Staff Day

Ah, staff day.  A day filled with learning.

As per usual, let me round up some information I learned today as a public service.

-Breakfast burritos can be eaten over your lap just so long as you are crammed in a room with other people and tables are mysteriously unavailable.  Also, it is preferable to eat in this fashion jammed in with everyone as opposed to eating breakfast at home like every other goddamn day when you eat a bagel over the sink in your shitty apartment and wonder how bad of a car accident you’d have to get in to have the rest of the day off.

-Coffee is best served in gigantic urns that are completely unwashed, scalding hot all around the outside, and with drippy spigots that drop brown stains all over the floor or, alternatively, on a tasteful crappy towel set on the floor.

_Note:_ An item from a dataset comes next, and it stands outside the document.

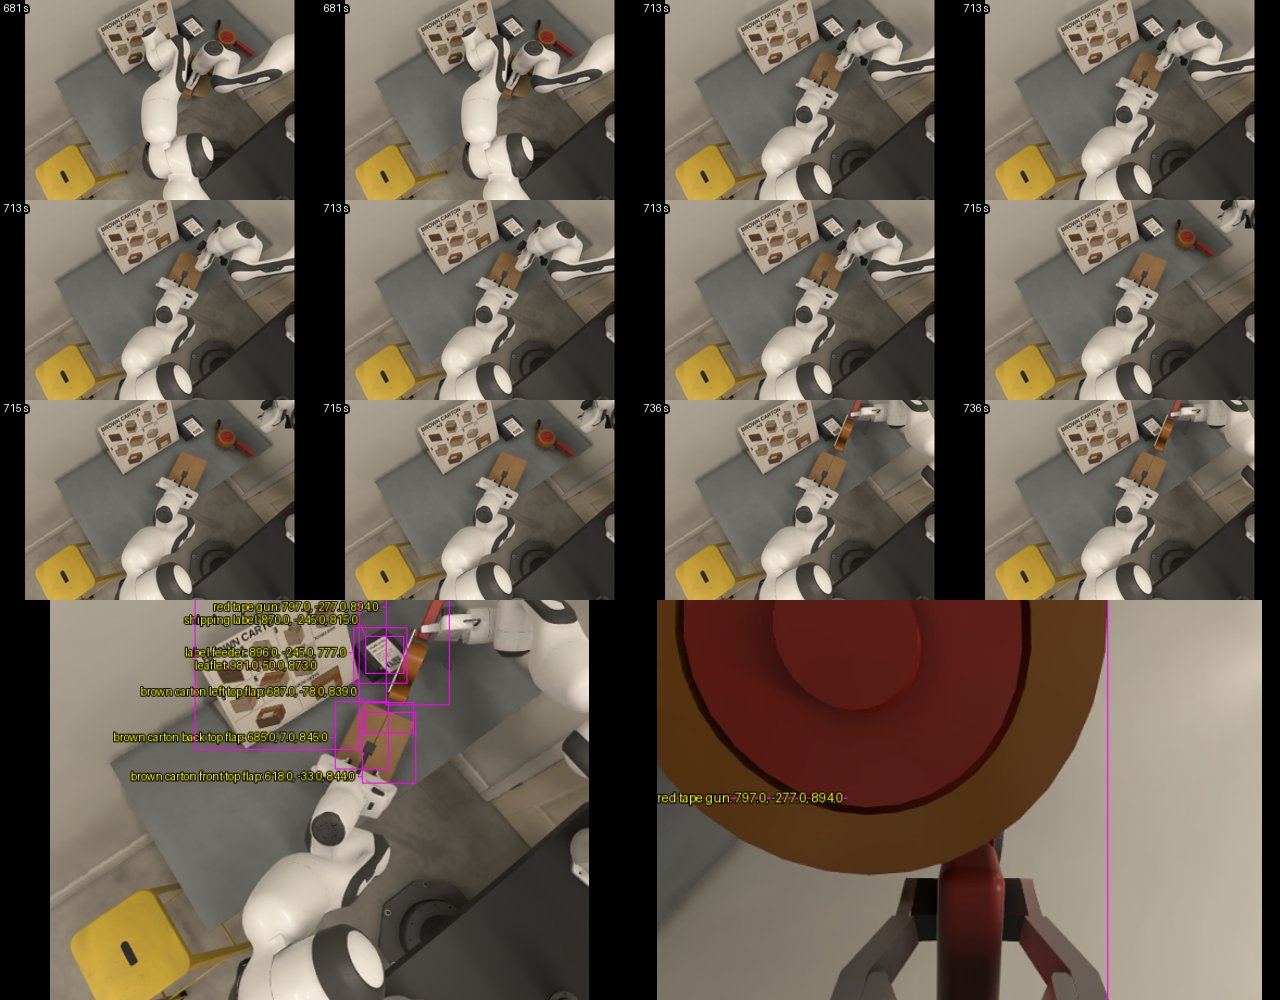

-The most important part of doing stuff is to have your executive director then repeat everything you did back to you with a program that, though technically not powerpoint, has all the same boringness and also was running far too slowly on the computer to transition smoothly and have any real purpose.

-What the executive director is up to is both mysterious and not worth talking about in a half hour presentation.

-The best place to house a large group is in a building which has 1 men’s room that can accommodate one man at a time. 

-If you’re going to get paid $40,000 to do some work on demographics, you are not going to blow people away by telling them that it seems like things are going pretty good and there’s very little for you to do.  It’ sort of like when a rock star says, “Are you ready to rock…DENVER!” and you’re supposed to cheer.  It’s sort of like that, except I’m not drunk, having fun, interested in what’s happening in front of me, or thinking about much except how fast I could die from blood loss if I managed to grab a whole handful of pens and jam them in my thigh.

-Folding chairs will never be comfortable.  It’s physically impossible, I guess.  God forbid they have, I don’t know, a quarter-inch of padding for my precious ass.

-There is a thing called the cloud.  It’s where all the computing happens.  You’re already using it constantly, so there are a lot of reasons to learn about it.  For example, if you wanted to completely redo your email and calendar spending hours of manpower for a “free” system that’s more comfortable and less secure.

-Stuff in the cloud isn’t owned by you.  So all those emails to your step grandpa, the ones you were going to turn into a hilarious book, might not belong to you.  Or they might.  Who knows?